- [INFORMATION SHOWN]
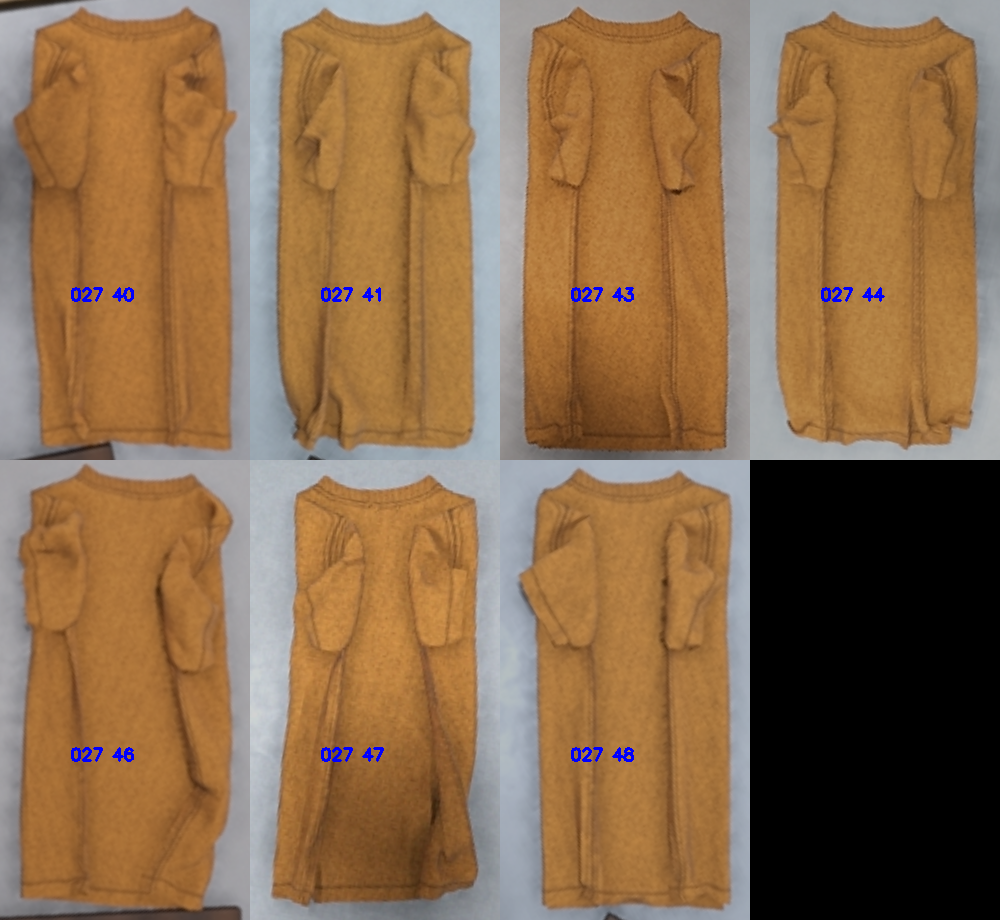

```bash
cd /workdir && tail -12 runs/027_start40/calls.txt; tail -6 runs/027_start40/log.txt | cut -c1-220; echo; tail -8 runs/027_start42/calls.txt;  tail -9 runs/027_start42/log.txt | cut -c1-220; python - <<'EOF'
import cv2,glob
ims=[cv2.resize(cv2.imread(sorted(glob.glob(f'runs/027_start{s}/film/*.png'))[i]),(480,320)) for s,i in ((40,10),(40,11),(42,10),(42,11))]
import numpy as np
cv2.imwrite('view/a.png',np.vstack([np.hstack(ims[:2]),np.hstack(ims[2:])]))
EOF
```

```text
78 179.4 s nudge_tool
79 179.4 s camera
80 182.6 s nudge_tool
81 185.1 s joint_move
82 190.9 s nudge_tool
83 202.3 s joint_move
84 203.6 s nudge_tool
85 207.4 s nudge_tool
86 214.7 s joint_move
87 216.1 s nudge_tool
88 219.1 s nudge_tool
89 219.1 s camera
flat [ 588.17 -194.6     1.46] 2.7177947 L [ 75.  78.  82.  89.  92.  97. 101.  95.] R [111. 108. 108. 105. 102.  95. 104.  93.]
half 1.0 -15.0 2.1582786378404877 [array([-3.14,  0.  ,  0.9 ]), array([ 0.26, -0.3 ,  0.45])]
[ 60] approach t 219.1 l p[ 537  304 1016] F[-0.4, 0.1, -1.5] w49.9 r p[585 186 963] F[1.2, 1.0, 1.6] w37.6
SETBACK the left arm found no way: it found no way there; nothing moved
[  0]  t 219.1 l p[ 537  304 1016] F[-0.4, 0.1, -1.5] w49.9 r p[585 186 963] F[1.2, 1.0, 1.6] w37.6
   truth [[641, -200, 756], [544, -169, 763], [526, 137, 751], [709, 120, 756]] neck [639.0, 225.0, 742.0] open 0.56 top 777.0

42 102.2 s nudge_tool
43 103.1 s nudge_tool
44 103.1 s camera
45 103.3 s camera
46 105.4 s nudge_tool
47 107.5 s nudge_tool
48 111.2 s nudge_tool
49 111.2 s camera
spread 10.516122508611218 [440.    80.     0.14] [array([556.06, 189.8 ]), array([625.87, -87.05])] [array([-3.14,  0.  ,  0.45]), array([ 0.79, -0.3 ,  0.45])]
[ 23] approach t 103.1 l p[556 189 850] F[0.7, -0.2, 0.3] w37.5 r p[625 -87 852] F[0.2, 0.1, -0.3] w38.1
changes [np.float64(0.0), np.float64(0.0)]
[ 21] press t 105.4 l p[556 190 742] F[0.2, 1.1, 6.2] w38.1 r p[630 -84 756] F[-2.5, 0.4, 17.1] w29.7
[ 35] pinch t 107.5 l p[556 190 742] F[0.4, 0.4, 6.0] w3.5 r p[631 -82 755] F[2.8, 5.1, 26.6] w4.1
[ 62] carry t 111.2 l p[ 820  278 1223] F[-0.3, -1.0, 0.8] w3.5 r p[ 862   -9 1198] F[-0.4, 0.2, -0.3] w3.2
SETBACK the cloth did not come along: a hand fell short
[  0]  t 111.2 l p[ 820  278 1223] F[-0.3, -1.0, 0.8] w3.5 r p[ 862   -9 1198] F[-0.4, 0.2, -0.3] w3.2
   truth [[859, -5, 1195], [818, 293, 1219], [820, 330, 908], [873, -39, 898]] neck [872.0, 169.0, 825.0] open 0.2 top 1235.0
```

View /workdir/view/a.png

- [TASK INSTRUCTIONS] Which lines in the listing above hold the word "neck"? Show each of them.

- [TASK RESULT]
   truth [[641, -200, 756], [544, -169, 763], [526, 137, 751], [709, 120, 756]] neck [639.0, 225.0, 742.0] open 0.56 top 777.0
   truth [[859, -5, 1195], [818, 293, 1219], [820, 330, 908], [873, -39, 898]] neck [872.0, 169.0, 825.0] open 0.2 top 1235.0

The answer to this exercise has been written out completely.